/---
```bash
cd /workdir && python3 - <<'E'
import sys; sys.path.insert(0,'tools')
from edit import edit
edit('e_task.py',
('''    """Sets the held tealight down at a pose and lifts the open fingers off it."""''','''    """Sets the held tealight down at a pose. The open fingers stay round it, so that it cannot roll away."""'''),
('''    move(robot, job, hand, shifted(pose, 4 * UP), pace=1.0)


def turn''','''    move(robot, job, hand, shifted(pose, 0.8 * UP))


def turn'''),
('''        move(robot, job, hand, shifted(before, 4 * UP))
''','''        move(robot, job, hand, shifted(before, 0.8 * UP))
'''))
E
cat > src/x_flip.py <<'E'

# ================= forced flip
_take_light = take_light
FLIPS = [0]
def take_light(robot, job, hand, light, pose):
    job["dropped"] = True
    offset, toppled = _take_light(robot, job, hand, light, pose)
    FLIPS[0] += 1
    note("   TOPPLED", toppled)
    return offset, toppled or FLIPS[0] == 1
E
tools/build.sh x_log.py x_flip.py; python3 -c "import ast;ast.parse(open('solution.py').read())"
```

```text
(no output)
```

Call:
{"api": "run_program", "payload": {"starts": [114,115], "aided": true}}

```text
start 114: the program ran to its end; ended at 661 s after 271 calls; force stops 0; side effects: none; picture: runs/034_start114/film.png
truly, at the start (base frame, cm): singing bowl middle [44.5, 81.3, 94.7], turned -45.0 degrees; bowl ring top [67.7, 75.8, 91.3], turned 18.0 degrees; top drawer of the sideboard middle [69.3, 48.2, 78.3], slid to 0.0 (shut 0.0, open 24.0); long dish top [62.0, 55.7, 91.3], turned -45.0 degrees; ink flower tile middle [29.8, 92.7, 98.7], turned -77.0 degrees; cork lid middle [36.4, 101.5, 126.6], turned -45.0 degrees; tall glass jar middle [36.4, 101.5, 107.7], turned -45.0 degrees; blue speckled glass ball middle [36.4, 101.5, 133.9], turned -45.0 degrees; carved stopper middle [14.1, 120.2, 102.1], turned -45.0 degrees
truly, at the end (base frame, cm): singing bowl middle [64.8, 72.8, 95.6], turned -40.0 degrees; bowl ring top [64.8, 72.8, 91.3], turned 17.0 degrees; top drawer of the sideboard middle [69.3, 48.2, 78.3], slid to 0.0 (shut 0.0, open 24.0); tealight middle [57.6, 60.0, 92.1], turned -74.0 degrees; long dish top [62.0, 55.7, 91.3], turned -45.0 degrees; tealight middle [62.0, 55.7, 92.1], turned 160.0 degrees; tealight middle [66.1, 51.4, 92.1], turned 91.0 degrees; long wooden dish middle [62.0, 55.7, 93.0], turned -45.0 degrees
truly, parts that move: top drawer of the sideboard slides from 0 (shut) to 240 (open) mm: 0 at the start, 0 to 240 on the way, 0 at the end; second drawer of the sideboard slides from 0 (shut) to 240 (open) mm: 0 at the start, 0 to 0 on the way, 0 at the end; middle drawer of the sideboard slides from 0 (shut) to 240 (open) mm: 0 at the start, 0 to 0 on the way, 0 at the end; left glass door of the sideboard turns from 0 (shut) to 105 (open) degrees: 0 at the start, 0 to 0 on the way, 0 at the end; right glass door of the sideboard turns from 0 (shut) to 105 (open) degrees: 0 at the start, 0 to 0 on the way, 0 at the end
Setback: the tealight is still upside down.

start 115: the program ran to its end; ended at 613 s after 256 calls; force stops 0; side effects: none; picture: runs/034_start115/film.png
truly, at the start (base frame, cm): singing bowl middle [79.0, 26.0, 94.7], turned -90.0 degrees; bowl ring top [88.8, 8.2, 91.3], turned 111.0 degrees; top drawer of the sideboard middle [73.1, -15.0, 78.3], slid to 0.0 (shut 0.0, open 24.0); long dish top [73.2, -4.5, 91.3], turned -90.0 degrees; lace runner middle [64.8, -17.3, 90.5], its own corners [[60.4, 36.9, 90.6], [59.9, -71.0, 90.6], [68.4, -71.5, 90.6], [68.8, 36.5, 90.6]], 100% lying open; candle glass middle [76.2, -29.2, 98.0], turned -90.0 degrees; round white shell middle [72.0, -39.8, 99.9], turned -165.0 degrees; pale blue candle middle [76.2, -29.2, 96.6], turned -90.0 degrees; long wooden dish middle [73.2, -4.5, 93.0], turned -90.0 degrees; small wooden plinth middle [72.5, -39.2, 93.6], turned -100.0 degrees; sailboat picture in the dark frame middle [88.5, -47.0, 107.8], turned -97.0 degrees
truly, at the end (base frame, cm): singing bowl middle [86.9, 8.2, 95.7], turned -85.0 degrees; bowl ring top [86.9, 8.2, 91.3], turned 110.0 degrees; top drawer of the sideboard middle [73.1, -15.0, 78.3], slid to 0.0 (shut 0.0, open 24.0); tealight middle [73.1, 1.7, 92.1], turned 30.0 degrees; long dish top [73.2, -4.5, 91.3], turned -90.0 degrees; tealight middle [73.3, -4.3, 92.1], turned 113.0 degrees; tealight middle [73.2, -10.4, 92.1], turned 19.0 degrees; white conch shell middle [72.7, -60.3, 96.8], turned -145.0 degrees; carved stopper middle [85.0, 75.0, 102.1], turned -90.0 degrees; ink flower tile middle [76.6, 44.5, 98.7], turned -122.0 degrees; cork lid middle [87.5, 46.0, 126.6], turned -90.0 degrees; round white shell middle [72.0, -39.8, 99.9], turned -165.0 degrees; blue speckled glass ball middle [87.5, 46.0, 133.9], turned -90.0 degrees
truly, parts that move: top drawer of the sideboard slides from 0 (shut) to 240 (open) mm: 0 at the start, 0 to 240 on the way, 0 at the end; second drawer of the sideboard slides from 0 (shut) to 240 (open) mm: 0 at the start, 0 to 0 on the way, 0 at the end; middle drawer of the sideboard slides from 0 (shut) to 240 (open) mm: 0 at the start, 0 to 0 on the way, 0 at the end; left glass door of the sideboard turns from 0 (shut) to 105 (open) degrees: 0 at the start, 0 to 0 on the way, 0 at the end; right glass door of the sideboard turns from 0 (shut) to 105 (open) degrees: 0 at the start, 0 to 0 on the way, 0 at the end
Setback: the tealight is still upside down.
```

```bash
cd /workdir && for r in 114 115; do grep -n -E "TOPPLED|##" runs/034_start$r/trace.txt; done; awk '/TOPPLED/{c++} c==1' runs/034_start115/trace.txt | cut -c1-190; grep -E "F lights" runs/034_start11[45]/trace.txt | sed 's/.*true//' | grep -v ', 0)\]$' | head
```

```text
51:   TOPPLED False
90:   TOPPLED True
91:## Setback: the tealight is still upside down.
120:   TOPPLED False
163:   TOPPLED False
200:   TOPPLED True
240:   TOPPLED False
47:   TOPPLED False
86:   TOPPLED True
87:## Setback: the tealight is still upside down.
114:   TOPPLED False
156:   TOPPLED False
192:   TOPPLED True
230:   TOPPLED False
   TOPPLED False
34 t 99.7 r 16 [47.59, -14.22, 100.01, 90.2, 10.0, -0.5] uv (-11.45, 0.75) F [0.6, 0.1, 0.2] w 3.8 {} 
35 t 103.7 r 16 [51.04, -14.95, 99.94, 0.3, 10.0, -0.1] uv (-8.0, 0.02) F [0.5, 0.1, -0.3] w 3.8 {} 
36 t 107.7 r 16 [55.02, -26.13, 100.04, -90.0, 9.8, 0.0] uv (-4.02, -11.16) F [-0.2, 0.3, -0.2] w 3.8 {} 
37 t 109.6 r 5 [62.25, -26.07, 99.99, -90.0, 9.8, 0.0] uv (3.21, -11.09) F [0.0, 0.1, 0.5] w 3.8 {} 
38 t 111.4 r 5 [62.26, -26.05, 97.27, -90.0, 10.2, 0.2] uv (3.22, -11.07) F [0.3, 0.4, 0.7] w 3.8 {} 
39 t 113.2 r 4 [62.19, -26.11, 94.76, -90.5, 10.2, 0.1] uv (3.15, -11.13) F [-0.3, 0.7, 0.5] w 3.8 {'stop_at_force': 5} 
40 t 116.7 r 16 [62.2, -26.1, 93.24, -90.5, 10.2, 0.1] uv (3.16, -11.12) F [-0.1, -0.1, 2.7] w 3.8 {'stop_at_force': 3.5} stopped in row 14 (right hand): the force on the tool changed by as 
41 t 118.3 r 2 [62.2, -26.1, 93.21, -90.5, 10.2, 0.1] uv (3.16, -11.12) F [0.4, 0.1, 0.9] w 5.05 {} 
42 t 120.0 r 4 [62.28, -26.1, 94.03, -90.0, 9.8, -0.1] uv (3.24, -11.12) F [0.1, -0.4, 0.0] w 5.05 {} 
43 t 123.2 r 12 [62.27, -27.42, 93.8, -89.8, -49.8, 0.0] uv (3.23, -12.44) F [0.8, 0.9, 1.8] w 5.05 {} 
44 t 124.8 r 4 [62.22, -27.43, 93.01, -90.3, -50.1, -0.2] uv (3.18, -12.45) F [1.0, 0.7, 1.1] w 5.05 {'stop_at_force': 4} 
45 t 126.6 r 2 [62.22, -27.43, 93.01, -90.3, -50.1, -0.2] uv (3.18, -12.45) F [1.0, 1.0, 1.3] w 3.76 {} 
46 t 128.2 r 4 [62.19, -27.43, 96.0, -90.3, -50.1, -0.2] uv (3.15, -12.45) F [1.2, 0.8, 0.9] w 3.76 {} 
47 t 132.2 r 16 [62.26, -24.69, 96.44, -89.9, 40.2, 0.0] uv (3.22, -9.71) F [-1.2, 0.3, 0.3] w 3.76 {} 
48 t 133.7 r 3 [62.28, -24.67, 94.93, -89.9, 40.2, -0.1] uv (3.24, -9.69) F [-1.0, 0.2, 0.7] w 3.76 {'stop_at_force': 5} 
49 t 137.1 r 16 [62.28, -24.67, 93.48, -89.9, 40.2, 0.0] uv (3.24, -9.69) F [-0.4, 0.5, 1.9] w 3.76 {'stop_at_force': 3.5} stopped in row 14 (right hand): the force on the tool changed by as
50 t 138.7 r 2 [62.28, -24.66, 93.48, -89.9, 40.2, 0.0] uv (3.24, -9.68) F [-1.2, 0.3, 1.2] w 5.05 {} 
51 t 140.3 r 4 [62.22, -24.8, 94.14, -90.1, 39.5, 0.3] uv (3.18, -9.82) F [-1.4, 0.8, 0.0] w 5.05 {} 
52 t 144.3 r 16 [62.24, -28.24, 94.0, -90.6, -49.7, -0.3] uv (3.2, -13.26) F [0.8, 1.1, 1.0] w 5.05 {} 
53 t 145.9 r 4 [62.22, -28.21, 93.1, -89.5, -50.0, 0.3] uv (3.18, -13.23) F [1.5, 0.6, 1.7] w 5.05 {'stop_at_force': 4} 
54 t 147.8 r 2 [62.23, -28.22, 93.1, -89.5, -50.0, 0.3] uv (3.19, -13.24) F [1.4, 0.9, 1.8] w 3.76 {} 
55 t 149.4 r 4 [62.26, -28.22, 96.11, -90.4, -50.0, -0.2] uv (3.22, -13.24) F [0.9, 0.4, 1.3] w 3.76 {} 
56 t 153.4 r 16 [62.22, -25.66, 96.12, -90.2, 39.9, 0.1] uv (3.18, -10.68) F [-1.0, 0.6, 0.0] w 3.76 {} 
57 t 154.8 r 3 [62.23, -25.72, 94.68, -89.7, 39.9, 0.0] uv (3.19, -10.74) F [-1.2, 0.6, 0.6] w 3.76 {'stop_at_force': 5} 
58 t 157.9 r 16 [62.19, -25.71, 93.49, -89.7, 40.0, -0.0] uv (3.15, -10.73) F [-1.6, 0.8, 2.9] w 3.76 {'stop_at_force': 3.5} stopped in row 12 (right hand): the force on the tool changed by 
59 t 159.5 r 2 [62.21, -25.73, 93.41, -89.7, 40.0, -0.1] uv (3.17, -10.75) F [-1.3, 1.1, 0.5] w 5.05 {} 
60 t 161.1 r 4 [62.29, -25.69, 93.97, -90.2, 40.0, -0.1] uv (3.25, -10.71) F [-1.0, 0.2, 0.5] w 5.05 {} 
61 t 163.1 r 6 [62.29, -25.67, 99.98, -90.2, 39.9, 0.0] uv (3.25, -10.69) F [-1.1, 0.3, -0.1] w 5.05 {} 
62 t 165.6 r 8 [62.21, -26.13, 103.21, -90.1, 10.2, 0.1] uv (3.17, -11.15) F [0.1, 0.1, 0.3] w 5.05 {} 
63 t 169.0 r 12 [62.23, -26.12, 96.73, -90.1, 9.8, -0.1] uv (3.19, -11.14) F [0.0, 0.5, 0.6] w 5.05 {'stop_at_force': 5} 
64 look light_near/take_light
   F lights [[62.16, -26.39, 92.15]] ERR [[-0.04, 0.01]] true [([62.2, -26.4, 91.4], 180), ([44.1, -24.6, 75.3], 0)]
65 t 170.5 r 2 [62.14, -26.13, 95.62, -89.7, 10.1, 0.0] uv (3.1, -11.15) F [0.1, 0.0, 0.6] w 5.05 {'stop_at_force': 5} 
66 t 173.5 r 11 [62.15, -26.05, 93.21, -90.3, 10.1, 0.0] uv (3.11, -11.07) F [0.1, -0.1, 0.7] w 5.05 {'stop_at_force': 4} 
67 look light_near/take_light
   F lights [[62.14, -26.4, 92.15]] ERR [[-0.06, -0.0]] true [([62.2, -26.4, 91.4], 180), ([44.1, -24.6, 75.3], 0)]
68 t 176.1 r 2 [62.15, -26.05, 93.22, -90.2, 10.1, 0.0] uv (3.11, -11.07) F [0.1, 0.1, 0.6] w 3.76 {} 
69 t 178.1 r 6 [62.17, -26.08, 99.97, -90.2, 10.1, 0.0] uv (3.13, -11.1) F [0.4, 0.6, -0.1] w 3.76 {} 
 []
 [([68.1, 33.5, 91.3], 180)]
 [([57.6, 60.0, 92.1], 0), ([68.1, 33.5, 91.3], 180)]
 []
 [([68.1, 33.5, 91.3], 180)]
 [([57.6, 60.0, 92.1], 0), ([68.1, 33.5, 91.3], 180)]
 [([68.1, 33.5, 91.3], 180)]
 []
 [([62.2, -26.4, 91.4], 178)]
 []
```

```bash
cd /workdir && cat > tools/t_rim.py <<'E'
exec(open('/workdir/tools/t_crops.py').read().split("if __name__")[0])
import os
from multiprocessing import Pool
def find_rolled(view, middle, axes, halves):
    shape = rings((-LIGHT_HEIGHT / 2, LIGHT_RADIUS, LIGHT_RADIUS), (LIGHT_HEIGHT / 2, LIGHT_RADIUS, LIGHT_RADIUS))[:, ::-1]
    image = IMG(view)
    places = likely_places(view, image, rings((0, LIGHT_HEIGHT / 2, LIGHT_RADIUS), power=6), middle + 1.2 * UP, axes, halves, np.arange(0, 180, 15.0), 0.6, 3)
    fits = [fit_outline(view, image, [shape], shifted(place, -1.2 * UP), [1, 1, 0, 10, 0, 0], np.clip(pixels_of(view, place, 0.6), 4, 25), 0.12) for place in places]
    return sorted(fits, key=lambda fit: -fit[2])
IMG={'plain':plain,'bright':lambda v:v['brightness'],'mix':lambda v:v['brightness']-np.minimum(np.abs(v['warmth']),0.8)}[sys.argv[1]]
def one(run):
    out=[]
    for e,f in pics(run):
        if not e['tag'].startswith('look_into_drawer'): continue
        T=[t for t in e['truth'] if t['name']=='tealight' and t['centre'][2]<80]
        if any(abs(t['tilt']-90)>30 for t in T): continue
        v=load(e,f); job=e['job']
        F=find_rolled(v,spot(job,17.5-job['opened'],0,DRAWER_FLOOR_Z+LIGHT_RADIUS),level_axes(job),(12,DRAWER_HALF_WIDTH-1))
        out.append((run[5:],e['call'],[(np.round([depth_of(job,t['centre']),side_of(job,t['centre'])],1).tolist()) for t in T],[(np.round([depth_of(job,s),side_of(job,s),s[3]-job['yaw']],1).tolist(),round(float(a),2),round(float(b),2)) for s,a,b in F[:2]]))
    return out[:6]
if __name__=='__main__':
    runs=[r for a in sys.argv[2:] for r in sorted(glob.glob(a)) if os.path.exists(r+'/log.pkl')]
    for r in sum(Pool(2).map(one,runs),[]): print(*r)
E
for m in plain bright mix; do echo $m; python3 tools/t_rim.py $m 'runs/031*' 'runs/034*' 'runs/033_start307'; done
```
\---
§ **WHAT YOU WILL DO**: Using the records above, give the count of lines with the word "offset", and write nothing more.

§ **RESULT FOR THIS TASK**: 2